Bank of England raises interest rates by 50 basis points

Bank of England

The central bank announced a new rate hike of 0.5 percent on Thursday.

(Photo: Bloomberg)

London The Bank of England (BoE) has raised interest rates in the UK by 50 basis points to 2.25 percent. This is the highest level since 2008. The central bankers had already increased borrowing costs by half a percentage point at the beginning of August. However, financial markets had expected more and priced in a 75 basis point increase. At the same time, the central bankers announced that they would gradually reduce their bond portfolio of £857 billion from October.

With their interest rate move, the British monetary authorities also lagged behind the example of their US colleagues, who decided on Wednesday to raise interest rates by 75 basis points.
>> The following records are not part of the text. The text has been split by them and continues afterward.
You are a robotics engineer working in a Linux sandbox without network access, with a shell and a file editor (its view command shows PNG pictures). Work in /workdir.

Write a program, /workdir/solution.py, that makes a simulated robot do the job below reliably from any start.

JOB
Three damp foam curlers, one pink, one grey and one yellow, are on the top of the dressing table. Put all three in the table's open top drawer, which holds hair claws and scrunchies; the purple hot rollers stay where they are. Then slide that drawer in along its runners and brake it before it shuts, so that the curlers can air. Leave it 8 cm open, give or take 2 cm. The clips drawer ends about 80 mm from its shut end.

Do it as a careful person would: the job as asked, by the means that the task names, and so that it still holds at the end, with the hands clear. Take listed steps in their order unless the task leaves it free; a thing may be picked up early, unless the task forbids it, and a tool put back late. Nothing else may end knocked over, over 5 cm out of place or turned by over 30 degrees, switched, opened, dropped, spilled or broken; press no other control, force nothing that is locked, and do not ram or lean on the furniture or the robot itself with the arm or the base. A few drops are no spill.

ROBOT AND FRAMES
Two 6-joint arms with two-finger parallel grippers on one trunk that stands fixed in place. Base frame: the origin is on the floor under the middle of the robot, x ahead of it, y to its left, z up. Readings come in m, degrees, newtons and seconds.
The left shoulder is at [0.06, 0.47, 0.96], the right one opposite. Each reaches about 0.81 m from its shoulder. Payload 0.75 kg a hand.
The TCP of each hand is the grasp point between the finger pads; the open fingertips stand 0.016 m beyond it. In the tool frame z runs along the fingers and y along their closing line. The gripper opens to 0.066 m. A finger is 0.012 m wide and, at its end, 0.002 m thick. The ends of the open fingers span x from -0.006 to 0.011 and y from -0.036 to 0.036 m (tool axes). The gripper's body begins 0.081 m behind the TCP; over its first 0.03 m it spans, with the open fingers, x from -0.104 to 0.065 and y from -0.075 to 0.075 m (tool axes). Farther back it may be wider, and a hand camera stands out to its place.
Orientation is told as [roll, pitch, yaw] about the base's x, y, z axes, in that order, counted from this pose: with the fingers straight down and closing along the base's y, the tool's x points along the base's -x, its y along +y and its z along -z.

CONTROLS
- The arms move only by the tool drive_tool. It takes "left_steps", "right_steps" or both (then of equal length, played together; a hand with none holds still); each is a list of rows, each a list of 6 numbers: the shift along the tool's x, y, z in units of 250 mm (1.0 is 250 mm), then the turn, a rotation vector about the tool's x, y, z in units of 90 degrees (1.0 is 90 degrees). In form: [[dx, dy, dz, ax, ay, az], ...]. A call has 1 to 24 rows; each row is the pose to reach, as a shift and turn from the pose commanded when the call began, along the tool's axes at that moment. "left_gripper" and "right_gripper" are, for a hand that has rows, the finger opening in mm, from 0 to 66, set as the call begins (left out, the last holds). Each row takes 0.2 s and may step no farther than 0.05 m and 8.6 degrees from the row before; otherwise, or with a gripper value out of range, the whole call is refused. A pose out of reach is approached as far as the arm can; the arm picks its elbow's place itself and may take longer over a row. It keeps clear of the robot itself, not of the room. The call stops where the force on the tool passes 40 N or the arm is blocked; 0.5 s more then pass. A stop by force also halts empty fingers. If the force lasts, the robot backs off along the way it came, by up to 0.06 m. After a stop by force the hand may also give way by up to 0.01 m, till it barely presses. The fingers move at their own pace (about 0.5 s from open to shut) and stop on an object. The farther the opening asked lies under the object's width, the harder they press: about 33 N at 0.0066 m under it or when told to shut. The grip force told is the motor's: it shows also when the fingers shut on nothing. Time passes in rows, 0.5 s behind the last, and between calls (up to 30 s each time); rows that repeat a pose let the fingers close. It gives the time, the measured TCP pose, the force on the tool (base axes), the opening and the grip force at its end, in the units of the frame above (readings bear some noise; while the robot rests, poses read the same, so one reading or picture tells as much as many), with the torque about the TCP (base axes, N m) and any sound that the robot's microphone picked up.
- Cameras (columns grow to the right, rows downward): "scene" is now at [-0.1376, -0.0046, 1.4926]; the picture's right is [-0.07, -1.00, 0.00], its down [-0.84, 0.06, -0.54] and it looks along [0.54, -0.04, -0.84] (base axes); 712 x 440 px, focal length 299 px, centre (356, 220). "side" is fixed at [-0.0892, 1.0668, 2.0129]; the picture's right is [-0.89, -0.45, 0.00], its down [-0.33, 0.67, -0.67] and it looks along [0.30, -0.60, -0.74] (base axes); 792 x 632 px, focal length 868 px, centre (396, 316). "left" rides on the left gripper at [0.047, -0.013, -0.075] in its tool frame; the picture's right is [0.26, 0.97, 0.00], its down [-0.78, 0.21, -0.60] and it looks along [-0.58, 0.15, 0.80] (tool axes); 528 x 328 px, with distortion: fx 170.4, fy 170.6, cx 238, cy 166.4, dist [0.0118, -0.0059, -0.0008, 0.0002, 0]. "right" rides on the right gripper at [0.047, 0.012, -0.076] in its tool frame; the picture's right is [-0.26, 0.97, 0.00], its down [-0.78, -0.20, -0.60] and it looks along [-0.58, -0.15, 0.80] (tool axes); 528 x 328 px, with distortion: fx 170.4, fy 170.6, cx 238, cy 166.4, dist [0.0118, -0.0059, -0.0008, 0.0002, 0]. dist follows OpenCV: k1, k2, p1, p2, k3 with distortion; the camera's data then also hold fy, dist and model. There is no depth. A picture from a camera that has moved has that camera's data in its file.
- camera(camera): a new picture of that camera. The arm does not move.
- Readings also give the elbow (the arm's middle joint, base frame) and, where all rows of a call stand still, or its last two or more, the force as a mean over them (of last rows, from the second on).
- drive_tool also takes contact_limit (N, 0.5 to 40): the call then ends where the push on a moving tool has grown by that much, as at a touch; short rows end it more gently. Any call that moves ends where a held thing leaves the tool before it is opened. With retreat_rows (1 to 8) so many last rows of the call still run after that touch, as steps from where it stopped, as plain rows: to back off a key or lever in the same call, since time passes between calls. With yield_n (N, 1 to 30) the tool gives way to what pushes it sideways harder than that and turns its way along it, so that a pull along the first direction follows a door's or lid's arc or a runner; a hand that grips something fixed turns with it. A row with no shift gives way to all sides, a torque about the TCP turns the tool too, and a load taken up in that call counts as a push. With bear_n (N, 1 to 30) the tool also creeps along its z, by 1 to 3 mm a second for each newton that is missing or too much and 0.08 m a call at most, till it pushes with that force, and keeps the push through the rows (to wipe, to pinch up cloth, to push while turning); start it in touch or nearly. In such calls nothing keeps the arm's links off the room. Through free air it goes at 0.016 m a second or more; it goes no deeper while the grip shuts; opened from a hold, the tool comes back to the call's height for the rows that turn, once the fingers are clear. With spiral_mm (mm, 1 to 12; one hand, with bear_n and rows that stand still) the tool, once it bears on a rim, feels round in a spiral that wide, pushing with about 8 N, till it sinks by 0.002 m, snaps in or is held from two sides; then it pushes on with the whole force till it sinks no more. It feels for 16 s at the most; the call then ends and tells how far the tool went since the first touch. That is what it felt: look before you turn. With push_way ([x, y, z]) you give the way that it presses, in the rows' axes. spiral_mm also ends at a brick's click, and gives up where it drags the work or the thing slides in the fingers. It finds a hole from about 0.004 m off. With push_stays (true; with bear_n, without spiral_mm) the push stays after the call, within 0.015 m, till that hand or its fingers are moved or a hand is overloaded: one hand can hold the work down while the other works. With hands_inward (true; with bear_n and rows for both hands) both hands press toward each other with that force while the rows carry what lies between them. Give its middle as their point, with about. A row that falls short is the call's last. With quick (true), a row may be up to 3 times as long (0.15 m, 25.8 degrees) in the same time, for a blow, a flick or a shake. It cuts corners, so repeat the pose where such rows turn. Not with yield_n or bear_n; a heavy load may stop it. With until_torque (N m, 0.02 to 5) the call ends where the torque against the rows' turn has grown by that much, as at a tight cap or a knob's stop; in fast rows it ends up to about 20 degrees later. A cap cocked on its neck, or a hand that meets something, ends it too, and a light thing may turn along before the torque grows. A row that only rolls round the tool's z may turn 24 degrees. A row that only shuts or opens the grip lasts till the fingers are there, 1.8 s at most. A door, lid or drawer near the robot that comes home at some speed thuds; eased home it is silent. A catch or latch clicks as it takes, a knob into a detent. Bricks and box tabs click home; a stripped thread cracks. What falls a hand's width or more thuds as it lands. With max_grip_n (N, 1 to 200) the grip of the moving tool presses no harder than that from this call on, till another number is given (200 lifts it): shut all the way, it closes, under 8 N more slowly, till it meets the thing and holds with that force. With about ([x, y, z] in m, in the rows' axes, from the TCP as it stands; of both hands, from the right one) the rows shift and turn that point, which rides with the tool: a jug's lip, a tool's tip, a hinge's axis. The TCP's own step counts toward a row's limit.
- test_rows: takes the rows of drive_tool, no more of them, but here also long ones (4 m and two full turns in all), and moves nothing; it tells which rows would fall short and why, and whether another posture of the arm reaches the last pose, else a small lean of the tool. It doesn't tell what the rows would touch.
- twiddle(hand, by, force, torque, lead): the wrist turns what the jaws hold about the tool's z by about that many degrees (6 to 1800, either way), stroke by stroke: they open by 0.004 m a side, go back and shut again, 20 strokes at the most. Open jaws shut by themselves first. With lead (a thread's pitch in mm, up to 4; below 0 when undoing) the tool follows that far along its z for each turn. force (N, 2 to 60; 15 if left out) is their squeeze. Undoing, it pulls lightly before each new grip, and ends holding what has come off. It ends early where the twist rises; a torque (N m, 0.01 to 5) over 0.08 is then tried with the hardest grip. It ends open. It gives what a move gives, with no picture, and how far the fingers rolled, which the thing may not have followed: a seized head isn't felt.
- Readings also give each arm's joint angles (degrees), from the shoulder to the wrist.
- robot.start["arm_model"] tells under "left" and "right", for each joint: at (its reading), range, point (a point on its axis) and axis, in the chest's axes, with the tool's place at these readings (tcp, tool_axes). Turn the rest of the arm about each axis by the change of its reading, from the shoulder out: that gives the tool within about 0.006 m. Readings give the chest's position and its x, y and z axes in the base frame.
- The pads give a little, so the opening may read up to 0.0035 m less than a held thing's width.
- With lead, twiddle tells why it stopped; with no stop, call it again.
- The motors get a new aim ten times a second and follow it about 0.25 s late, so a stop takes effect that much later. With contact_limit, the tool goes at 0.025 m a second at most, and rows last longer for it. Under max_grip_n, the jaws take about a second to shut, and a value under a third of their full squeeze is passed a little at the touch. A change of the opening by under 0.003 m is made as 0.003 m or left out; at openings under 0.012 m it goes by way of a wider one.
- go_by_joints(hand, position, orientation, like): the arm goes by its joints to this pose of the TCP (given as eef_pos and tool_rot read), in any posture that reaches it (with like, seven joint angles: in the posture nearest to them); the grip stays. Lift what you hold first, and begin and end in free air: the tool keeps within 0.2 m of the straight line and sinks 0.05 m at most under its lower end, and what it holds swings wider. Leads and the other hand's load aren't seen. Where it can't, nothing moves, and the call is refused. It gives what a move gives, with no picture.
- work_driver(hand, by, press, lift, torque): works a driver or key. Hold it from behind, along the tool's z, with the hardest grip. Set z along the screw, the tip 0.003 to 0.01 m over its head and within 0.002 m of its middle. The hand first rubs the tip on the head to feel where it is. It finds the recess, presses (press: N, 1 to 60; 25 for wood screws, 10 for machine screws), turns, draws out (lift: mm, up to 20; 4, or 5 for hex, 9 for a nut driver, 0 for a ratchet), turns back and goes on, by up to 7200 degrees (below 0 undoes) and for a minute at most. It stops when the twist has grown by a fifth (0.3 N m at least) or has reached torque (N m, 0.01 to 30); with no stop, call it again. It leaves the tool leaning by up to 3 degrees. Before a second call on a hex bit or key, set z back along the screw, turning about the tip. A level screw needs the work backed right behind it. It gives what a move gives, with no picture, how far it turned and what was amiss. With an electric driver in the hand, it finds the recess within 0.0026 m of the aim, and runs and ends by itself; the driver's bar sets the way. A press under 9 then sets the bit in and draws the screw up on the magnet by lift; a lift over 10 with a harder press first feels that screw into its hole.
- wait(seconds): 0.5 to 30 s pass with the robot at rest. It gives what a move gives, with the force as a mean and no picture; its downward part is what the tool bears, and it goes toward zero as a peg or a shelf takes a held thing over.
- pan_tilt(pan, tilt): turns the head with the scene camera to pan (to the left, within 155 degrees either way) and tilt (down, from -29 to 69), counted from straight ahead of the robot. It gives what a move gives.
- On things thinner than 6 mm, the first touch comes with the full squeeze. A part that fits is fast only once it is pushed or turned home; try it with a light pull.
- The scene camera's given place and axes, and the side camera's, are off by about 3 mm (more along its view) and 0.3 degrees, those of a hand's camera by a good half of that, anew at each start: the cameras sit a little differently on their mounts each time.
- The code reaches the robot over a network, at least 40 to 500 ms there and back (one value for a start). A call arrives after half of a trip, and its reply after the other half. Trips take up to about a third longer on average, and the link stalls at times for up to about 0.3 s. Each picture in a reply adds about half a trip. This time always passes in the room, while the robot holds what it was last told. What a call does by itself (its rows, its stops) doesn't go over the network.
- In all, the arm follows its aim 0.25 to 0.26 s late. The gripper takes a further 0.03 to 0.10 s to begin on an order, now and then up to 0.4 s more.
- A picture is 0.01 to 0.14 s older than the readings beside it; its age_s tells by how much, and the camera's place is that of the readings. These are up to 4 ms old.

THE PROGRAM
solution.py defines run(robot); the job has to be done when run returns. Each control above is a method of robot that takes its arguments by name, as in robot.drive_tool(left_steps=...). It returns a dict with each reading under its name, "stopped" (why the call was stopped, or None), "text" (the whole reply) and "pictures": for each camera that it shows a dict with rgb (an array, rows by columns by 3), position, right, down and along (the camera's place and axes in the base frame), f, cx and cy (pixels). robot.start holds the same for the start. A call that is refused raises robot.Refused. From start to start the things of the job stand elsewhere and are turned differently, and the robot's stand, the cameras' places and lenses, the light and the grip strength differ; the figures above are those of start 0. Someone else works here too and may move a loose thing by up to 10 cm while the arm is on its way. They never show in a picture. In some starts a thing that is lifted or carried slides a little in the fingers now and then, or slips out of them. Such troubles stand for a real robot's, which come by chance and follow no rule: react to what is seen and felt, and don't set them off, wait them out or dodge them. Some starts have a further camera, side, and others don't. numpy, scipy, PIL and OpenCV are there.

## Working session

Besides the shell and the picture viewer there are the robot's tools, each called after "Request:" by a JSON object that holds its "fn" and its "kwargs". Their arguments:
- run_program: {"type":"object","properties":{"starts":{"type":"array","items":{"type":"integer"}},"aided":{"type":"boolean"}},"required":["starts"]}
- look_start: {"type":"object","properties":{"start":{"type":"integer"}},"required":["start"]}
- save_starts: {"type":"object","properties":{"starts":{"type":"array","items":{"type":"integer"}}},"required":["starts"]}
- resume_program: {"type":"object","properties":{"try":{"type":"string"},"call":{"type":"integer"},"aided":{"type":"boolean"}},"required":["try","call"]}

The European Central Bank (ECB) recently raised interest rates in the euro zone by the same amount.

The decision of the BoE’s monetary policy committee was not unanimous: three members voted for a larger interest rate hike, one central banker advocated a hike of only 25 basis points. However, BoE chief Andrew Bailey and four of his colleagues prevailed with their proposal for half a percentage point.

Central bankers said they would “react vigorously” should inflationary pressures prove more intractable. They also pointed out that renewed inflationary pressures could come from stronger demand. A nod to the government’s energy aid, which will pump an additional £150 billion (€172.5 billion) into the economy. Nevertheless, the BoE still expects a recession and expects that the British gross domestic product (GDP) will fall slightly in the third quarter of the current year.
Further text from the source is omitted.